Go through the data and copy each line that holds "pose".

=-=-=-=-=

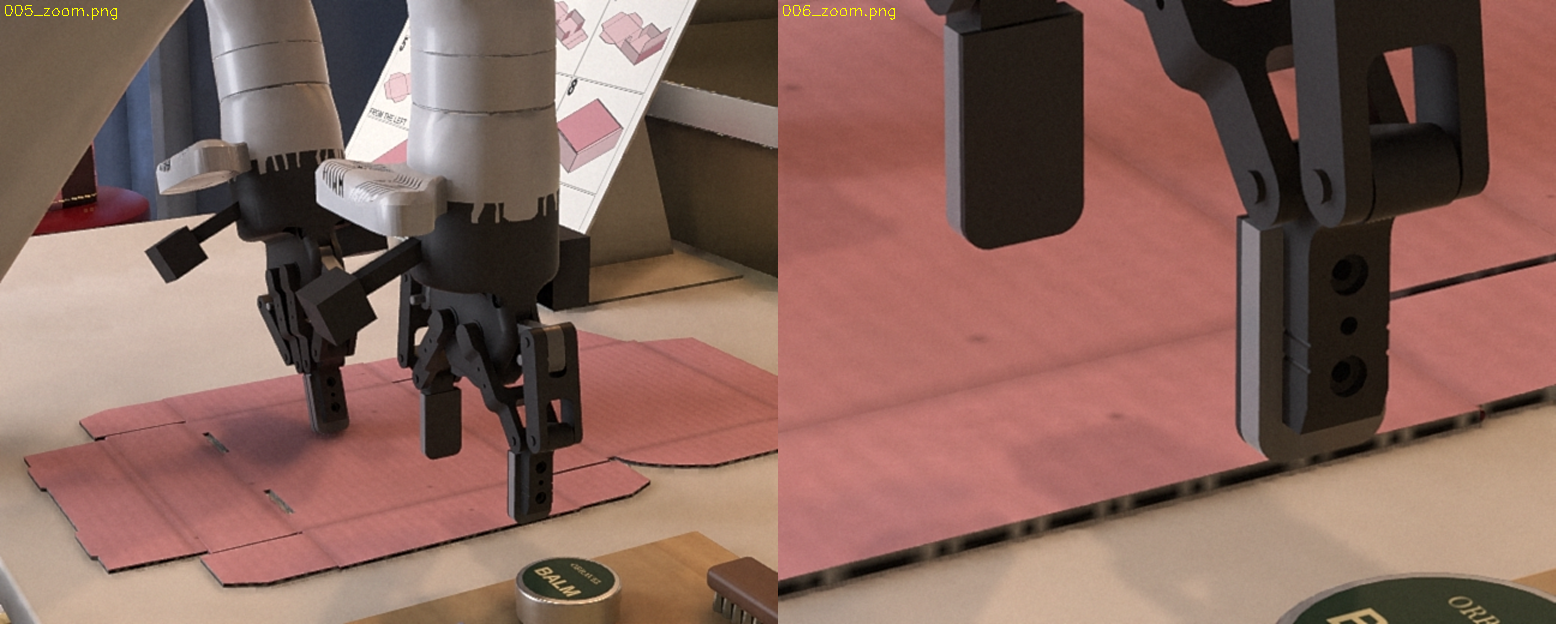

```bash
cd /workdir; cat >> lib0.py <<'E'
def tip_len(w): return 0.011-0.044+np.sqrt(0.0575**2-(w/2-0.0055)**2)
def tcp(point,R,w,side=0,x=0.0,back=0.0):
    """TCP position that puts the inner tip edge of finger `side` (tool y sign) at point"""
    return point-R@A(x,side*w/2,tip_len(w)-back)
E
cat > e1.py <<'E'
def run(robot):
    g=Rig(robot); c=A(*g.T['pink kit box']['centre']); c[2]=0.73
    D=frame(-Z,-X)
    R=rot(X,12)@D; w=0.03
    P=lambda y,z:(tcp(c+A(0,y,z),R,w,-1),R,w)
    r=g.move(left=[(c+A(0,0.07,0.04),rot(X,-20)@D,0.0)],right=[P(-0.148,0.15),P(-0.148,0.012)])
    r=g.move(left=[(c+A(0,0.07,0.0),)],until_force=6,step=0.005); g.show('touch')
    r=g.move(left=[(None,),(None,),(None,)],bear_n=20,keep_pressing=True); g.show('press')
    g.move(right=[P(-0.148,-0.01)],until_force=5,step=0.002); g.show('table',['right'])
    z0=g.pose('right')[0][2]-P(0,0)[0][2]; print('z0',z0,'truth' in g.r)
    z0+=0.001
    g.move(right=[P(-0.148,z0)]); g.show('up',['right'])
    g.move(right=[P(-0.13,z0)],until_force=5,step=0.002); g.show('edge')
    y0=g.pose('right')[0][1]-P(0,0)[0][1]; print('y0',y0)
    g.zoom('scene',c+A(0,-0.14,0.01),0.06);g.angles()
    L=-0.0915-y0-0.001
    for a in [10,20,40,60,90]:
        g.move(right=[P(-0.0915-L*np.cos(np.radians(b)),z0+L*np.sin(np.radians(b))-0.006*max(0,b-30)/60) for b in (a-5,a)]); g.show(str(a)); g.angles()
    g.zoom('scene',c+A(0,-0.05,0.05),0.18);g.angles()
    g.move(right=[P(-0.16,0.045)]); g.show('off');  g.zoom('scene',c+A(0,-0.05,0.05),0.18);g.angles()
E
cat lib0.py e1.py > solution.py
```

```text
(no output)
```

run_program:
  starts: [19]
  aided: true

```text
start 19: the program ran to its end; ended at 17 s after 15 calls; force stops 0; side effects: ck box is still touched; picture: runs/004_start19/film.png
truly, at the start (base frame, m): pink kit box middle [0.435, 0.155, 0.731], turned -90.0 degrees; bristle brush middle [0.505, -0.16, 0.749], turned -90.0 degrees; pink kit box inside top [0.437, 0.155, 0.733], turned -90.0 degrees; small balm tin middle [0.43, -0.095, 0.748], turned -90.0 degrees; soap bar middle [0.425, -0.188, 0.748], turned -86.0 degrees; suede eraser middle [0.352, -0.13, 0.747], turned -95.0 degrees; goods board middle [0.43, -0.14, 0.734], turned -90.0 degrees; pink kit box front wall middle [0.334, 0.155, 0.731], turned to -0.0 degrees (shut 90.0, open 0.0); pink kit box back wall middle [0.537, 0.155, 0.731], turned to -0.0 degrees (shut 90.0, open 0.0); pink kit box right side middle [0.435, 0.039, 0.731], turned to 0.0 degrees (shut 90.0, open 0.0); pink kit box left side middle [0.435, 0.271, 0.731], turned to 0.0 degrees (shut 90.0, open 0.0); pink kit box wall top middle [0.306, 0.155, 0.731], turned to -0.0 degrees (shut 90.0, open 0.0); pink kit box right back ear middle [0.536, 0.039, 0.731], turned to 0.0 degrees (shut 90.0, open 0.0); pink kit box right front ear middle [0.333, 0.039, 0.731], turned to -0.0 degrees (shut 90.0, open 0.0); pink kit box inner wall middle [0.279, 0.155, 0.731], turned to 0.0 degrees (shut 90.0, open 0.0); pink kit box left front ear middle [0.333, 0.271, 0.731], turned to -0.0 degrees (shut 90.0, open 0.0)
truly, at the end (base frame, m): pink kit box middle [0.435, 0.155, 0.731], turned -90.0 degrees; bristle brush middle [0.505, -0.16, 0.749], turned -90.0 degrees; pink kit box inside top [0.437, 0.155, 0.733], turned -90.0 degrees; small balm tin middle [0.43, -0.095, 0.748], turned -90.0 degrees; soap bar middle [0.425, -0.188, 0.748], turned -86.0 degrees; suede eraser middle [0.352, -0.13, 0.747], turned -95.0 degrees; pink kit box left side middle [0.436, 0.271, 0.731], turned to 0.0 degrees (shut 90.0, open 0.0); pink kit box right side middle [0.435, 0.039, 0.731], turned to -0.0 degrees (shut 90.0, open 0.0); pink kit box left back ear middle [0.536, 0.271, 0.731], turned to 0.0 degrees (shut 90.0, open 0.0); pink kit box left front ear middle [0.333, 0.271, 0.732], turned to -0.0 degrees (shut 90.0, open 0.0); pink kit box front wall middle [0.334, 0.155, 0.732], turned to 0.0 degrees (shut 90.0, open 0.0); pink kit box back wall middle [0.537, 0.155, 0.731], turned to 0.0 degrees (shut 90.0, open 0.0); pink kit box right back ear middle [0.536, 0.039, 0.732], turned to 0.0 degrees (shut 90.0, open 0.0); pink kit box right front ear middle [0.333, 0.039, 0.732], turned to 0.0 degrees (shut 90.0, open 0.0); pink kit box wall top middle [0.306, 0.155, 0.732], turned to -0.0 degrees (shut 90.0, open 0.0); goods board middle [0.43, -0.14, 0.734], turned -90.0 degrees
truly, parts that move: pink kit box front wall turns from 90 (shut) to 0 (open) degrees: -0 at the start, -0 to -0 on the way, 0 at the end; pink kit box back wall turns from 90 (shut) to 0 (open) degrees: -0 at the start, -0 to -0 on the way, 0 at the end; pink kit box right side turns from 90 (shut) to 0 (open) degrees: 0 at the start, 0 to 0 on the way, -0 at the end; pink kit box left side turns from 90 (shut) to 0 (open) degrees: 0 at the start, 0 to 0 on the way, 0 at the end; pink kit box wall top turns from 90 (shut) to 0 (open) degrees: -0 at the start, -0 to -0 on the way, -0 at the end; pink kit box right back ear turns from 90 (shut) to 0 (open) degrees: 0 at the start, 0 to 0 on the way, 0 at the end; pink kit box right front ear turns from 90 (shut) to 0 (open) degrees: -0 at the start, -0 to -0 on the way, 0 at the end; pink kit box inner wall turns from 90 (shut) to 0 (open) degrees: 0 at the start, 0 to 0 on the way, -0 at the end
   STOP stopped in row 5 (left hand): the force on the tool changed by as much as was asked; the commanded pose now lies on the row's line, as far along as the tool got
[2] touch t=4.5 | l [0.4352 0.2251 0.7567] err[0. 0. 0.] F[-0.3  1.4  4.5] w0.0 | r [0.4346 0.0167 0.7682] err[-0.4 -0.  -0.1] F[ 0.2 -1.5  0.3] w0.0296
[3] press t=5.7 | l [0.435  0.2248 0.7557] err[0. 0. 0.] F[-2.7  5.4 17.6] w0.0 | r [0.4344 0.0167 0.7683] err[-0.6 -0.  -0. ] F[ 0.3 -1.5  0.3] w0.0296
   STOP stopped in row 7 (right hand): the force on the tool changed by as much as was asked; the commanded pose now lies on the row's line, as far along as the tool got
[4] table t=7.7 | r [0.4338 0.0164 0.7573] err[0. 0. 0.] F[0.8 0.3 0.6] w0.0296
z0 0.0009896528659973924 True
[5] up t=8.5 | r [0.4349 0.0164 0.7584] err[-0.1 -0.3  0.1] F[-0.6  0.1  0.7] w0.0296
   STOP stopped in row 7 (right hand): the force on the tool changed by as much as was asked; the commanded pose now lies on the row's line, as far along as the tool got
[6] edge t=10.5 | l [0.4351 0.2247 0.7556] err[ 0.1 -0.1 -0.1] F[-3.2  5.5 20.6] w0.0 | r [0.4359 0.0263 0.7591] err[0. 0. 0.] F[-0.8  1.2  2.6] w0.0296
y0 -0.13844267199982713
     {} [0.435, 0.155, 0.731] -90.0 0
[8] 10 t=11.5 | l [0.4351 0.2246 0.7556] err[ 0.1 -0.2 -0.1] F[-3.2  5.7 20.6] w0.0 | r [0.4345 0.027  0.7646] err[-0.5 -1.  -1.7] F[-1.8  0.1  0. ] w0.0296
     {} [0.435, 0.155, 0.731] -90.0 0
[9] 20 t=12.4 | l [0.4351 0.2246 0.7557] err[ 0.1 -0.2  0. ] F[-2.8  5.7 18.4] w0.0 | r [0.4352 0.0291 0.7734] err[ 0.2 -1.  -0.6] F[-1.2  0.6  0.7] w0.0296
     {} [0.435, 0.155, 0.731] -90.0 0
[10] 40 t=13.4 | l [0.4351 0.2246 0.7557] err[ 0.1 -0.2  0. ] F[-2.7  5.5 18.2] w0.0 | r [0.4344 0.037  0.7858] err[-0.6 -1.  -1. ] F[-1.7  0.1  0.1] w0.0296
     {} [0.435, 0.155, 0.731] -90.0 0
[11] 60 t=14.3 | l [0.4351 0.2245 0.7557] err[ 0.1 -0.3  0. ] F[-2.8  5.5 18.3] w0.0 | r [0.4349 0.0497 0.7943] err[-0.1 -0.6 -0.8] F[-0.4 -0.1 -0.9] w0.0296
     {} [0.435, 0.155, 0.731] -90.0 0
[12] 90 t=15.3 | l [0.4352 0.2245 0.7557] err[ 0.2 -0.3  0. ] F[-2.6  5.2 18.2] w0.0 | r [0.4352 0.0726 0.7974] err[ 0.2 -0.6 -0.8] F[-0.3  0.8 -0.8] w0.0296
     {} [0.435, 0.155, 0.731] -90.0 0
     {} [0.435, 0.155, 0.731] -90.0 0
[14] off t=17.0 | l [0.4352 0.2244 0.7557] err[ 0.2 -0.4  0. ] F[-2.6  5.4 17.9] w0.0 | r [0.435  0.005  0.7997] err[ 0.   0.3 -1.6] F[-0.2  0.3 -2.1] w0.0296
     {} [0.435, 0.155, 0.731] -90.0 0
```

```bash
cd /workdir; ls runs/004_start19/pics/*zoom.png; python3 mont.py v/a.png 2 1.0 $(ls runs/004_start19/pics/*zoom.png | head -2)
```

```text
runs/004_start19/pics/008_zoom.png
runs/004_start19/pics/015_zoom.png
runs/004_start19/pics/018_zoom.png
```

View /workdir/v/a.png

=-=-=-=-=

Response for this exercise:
    z0=g.pose('right')[0][2]-P(0,0)[0][2]; print('z0',z0,'truth' in g.r)
    y0=g.pose('right')[0][1]-P(0,0)[0][1]; print('y0',y0)
   STOP stopped in row 5 (left hand): the force on the tool changed by as much as was asked; the commanded pose now lies on the row's line, as far along as the tool got
   STOP stopped in row 7 (right hand): the force on the tool changed by as much as was asked; the commanded pose now lies on the row's line, as far along as the tool got
   STOP stopped in row 7 (right hand): the force on the tool changed by as much as was asked; the commanded pose now lies on the row's line, as far along as the tool got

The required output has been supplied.